Certes, pour l’heure, l’Arava, qui porte également le nom de «vallée du soleil», est encore vide. Cependant, selon les estimations du Ministère chargé de la préparation du front intérieur (la Défense passive), environ 17% des Israéliens se précipiteraient sur les routes en cas de bombardement de leur pays. Pour canaliser ce flux qui ajouterait au chaos notamment provoqué par l’interruption des liaisons aériennes ainsi que par la perturbation des activités commerciales, des plans visant à accueillir ces «déracinés» ont donc été élaborés.

La première phase de ce programme auquel participent les ministères du Front intérieur, du Logement, ainsi que celui des Finances, prévoit l’installation de la vague initiale de réfugiés sur les terres de Noam Karmeli. Puis, dans un deuxième temps, lorsque leur nombre grandira, ils seront dirigés vers les implantations de Cisjordanie où le «Yecha», le lobby des colons, mettra tout en œuvre pour les accueillir.

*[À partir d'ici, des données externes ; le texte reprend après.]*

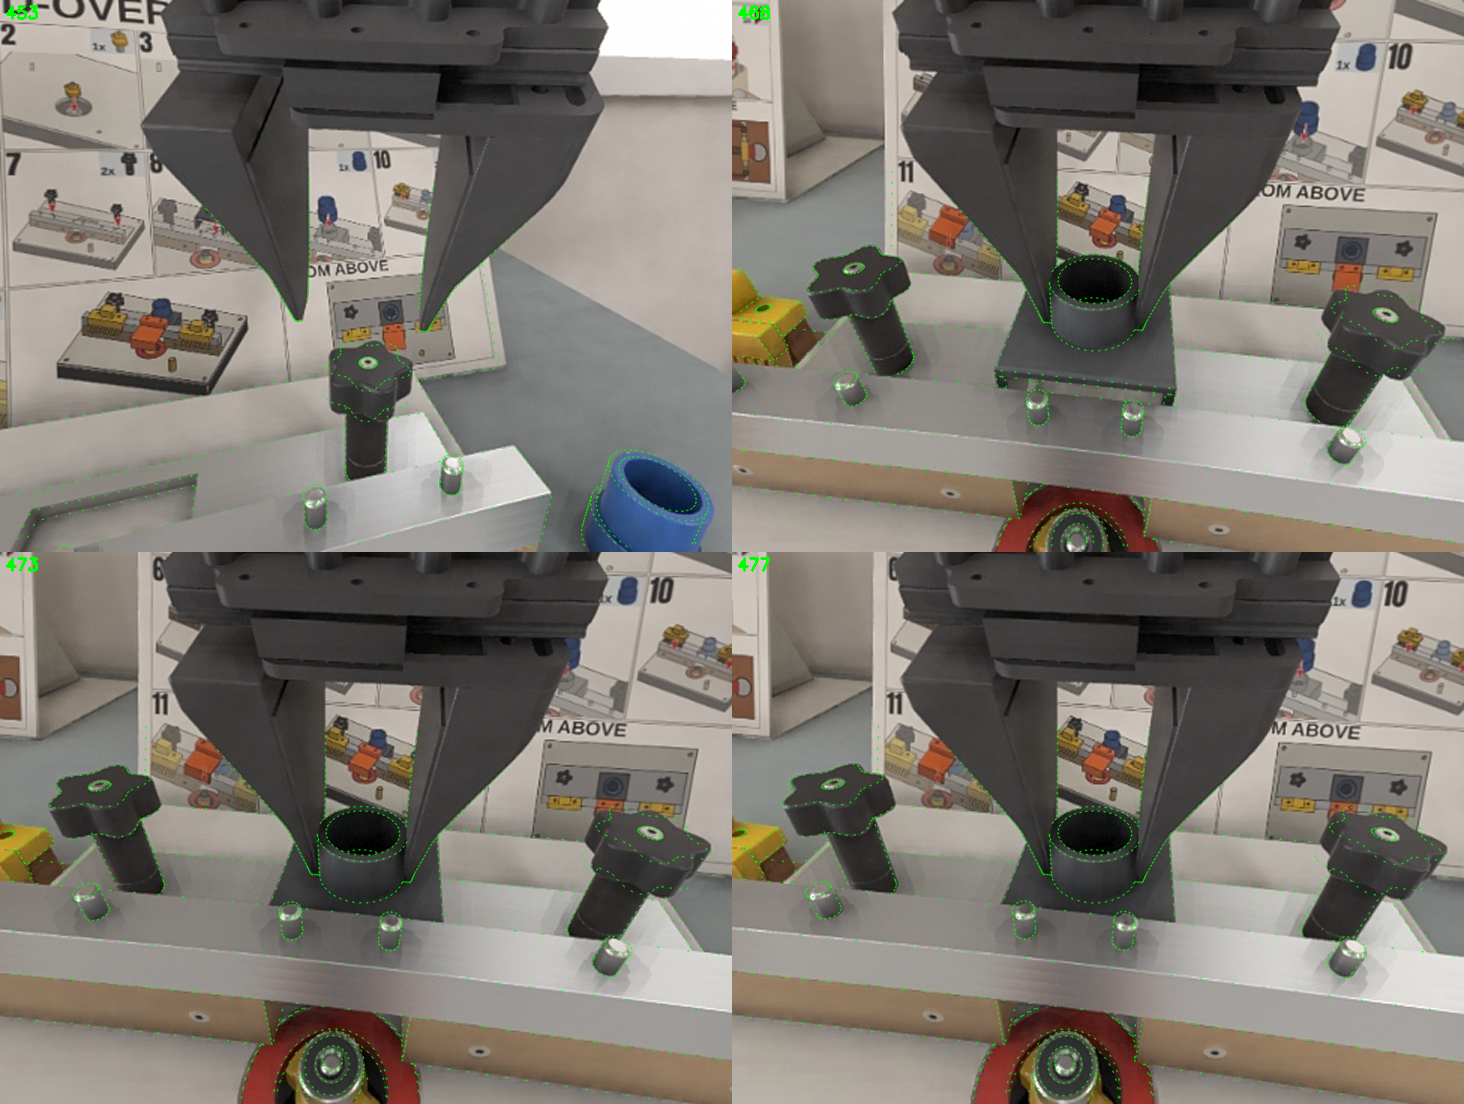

Environ 560 000 personnes – soit 8% de la population – pourraient ainsi trouver refuge dans les territoires occupés. Dans des chambres chez l’habitant, dans les hôtels et les auberges de jeunesse, des salles municipales réquisitionnées, mais également dans les écoles, ainsi que dans des caravanes et des containers aménagés.

«Pendant la première guerre du Golfe (1991), près de 5000 personnes s’étaient précipitées en «Judée-Samarie» [ndlr: le nom biblique de la Cisjordanie] pour échapper aux missiles Scud tirés sur la région de Tel-Aviv par Saddam Hussein. A l’époque, beaucoup avaient préféré Eilat en raison de la proximité de cette ville avec la Jordanie, et Jérusalem en se disant que ce tyran n’oserait jamais bombarder le ­troisième lieu saint de l’islam», ­raconte Gershon Messika, responsable d’un groupe d’implantations du nord de la Cisjordanie. Quinze ans plus tard, durant la deuxième guerre du Liban (été 2006), les habitants du nord de l’Etat hébreu fuyant les frappes du Hezbollah n’avaient pas non plus été nombreux à se réfugier dans les colonies. Ils s’étaient rués dans les hôtels de Tel-Aviv et des grandes villes du sud de leur pays.

Cette fois, tout porte à croire que ce ne sera plus le cas puisque c’est l’ensemble du territoire israélien qui risque d’être touché par des bombardements. «Si cette guerre avec l’Iran éclate, elle sera différente des autres. Le pays ne constituera plus qu’un seul front pareillement exposé. Il n’y aura plus de sanctuaire sauf chez nous, en «Judée-Samarie», parce que nos ennemis ne feront rien qui puisse provoquer des dégâts dans les villages palestiniens», exulte Gershon Messika.

Un raisonnement que semble partager un nombre grandissant d’Israéliens. Ainsi, dans les colonies d’Ariel, d’Oranim et d’Alfeï Menashé, les agents immobiliers constatent une forte demande de renseignements sur les biens à louer à partir du début de l’année scolaire et pour une durée n’excédant pas un an. Idem à Maale Adoumim (grande banlieue de Jérusalem) où les appartements libres trouvent acquéreur plus rapidement que d’habitude.

«Ces «nouveaux colons» sont des gens ordinaires, laïcs et non politisés, explique Svetlana Manukin, gérante d’une agence immobilière franchisée. La plupart de ces familles tentées par une installation de l’autre côté de la «ligne verte» (la séparation entre Israël et la Cisjordanie) y songeaient depuis longtemps, mais pour des raisons économiques. Parce que le coût de la vie dans les Territoires est moins élevé que dans le reste de l’Etat hébreu, parce que les infrastructures y sont neuves, que l’on y trouve facilement des places dans les écoles et dans les crèches, et que les conditions fiscales y sont avantageuses. Cependant, la fébrilité affichée ces dernières semaines à propos d’une offensive éventuelle sur l’Iran a précipité le mouvement. Elle en convainc beaucoup que le moment de déménager est arrivé. Et que leurs proches seront plus en sécurité au milieu des Palestiniens plutôt qu’au centre de Tel-Aviv.»